The phrase "fails the Corded Window Coverings Regulations" reads like a technical compliance note. It is not. The regulations exist because window-covering cords can kill children in a matter of minutes, and Canadian incident data has driven a tightening of design standards. According to Health Canada's window covering safety guidance, only 22 centimetres of cord — or a loop of 44 centimetres — is enough to strangle a child, potentially causing unconsciousness in 15 seconds, brain damage in 4 minutes, and death in 6 minutes. The agency's blunt conclusion is that the safest window coverings are ones without long accessible cords, and it recommends removing window coverings with long accessible cords starting with those in children's rooms and play spaces.
The Corded Window Coverings Regulations translate that risk into hard design limits. A federal factsheet on blind and window-covering safety explains that the regulations came into effect in 2021, that Canada's requirements are among the strictest in the world, and that products with long accessible cords are no longer permitted for sale online or in retail. Health Canada's industry guidance on the regulations adds the precise design thresholds: any reachable cord must be too short to wrap around a one-year-old child's neck — not more than 22 cm — or to form a loop more than 44 cm in perimeter when pulled with a force of up to 35 N. Compliant low-cord and cordless options are available across all window sizes, which is why "replace it with cordless" is now a realistic recommendation rather than a niche one.

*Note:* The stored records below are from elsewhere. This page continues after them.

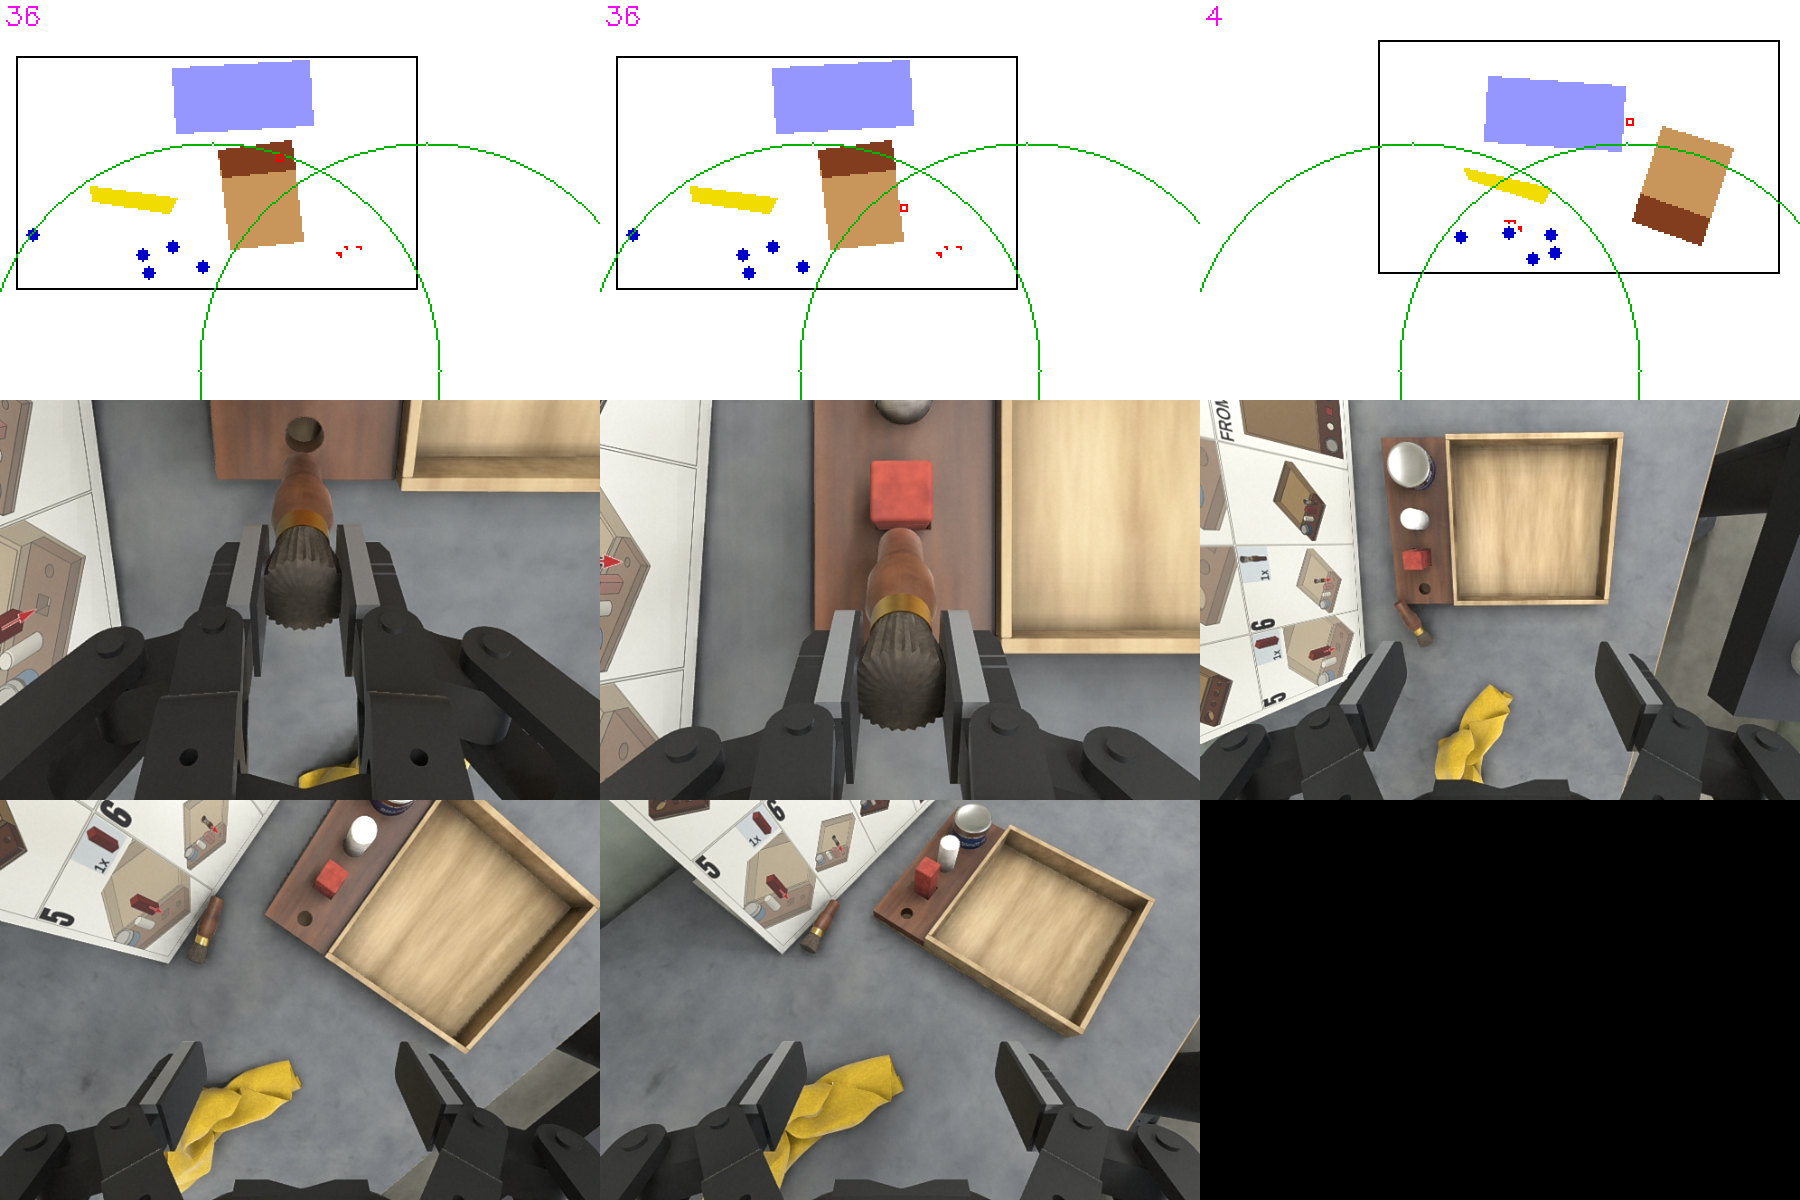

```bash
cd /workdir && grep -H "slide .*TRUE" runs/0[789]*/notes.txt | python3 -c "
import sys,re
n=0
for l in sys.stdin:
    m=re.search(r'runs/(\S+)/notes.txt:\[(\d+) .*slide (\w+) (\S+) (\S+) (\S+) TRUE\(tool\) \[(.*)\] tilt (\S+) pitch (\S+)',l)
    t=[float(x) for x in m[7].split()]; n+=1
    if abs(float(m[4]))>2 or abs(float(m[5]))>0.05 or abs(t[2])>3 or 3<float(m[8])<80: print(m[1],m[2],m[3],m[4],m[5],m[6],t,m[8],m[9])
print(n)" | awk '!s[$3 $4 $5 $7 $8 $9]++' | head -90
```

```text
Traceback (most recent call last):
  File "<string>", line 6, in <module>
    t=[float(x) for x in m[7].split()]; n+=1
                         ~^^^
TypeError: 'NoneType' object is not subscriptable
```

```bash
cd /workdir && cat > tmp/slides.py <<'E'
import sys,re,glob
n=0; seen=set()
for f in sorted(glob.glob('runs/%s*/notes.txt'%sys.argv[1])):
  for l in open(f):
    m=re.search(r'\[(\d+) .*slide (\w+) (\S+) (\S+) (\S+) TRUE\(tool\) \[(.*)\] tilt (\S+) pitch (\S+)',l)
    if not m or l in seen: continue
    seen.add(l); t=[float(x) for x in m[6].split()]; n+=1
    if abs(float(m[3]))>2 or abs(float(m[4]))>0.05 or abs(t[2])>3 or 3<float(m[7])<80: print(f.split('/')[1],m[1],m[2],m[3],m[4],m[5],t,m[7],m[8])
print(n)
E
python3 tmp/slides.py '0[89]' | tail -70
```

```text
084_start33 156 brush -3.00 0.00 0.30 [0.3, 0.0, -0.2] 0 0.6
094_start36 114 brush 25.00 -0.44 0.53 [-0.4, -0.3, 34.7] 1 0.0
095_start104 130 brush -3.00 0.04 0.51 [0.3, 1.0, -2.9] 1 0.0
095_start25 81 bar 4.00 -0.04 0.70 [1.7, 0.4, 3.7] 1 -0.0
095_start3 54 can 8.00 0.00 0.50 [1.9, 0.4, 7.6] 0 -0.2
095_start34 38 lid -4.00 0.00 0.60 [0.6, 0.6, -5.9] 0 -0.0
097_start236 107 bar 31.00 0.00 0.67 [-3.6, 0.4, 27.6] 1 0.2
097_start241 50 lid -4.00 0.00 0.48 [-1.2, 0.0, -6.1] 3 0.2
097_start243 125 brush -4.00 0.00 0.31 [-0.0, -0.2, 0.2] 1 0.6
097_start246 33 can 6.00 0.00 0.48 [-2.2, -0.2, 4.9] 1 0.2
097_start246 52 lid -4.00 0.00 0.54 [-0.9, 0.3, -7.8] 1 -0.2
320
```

Canadian injury-prevention organization Parachute frames the broader picture. The group reports that breathing emergencies such as suffocation, strangulation, and entrapment are a leading cause of injury-related death among Canadian children, with roughly 40 children aged 14 and under dying each year from choking, suffocation, and strangulation and about 800 more hospitalized. Strangulation by items such as ropes or blind cords is identified as a major threat for young children, and the recommended solution is direct: use cordless window coverings — drapes without cords, cordless roller blinds — and modify or discard older corded products. Parachute's safe-sleep guidance specifically advises keeping cribs away from windows and from curtain or blind cords. The nursery layout is part of the safety system.